Закатив черные, без белков глаза под веки, Холмс проговорил нараспев - в стиле слепого дневнегреческого сказителя и писателя Гомера:
- Великий Враг явился к ложу моей матери при родах, чтобы стать покровителем новорожденного, и с тех пор остался моим спутником навсегда... Ну, как, - Холмс выкатил глаза обратно и уставил их на собеседницу. – Не правда ли драматично звучит?
- Неправда, - не солгала Жаннет.
Холмс не заметил отрицательной критики.
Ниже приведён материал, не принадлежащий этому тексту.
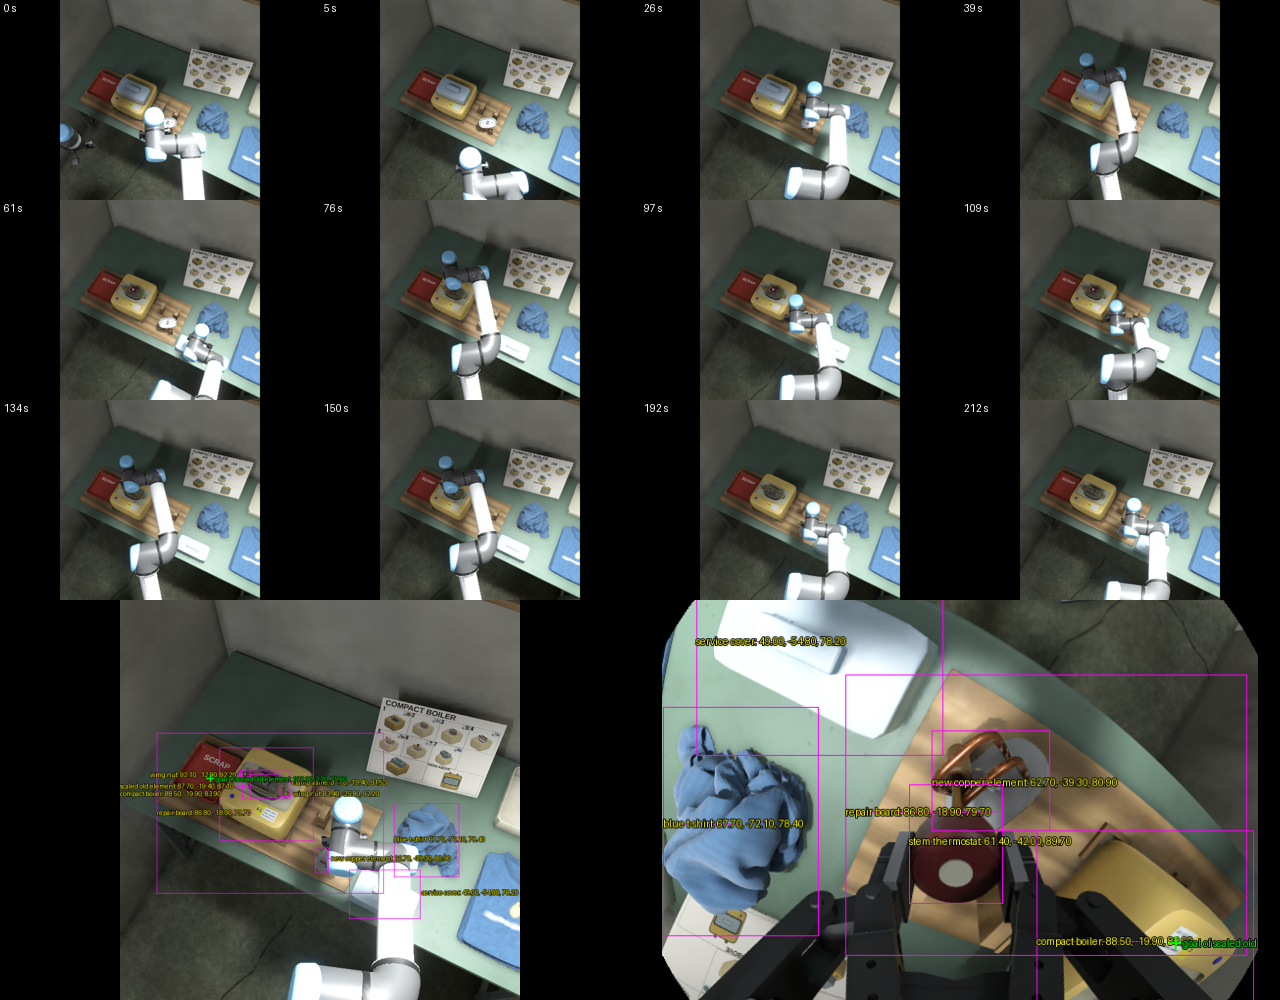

У него имелась удобная особенность для творческого человека – не обращать внимания на мнение других о себе. Особенно, если оно не соответствует его собственному.
- Может, поведать вам о моем несчастливом детстве? – предложил он в надежде заинтересовать гостью собственной персоной.
- Не надо, - решительно отказалась девушка.
В очередной раз выслушивать жалостливую историю настроения не было – предыдущие сказители надоели. Тем более про воспитание маньяка из ребенка она в курсе. Классическая схема: жестокий отец, бессловесная мать, одинокий сын, страдающий от отсутствия положительного примера. От нечего делать он занимается препарацией мелких зверушек, впоследствии переходит к препарации людей.